EDIT after writing the above, I realised I was probably being a bit silly. I'm pretty sure we are already migrating into pgSTAC based on previous discussions, but presumably this solution is suggesting we continue to write to OAM-API, then ingest periodically to pgSTAC? In that case, is the main downside the latency this introduces, as we need to do this on a schedule?
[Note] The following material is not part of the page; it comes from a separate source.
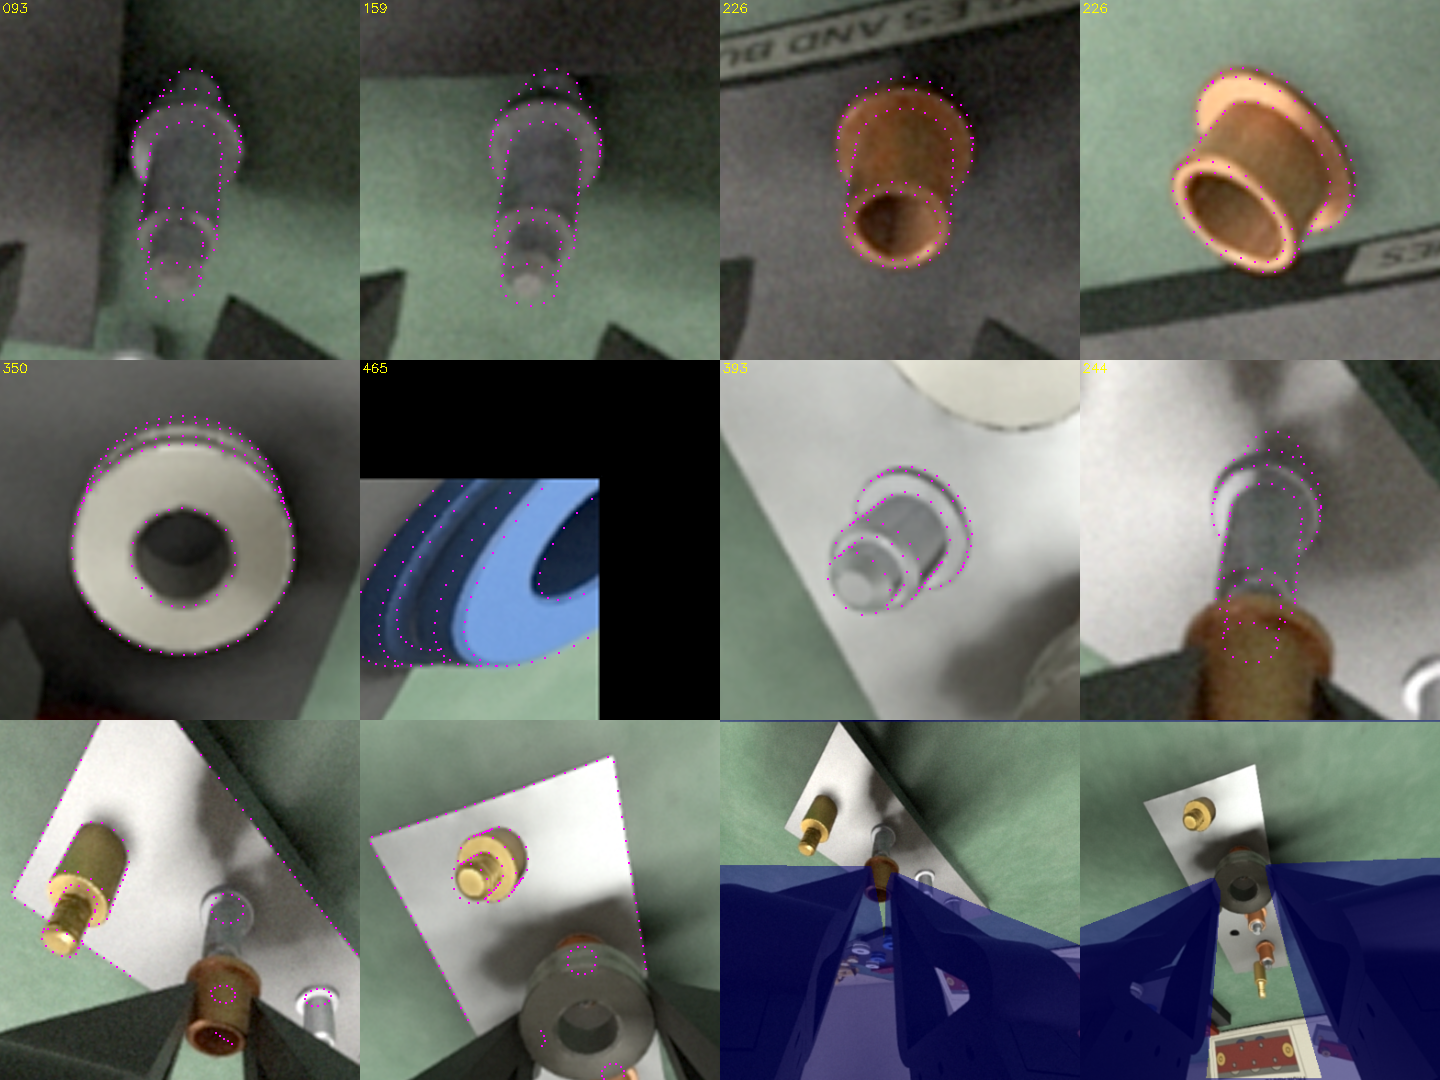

Personally, even if this is the case, I still like this approach, as the time engineering workarounds could be better spent on starting the replacement for the uploader 😄

As for the two other options proposed, we can dig into them more if the option above isn't possible, but will comment briefly 👍

Respond to OAM metadata JSON uploads to S3

• Nice idea, but I'm not a huge fan due to reliance on more AWS services (SQS). Sure we have credits now, but we need to be ready in the event that AWS pull them.
• We could consider options like hosting Minio in the cluster (depending on a cost comparison / amount of imagery storage required), as it includes events by default and is open-source / rock-solid. But it's outside the scope of this project probably.
• Any other alternatives I thought about here aren't great (polling etc).

OAM-API --> pgSTAC

• This is a well thought out and nice option 😄
• My main concern echos what I wrote above about OAM-API.
• But as this is a temp solution, it's not a bad one!
• I wouldn't expect it to be easy to modify the OAM-API code, but let's see.
• If the re-ingestion pathway is a definite no go, this seems like the best choice!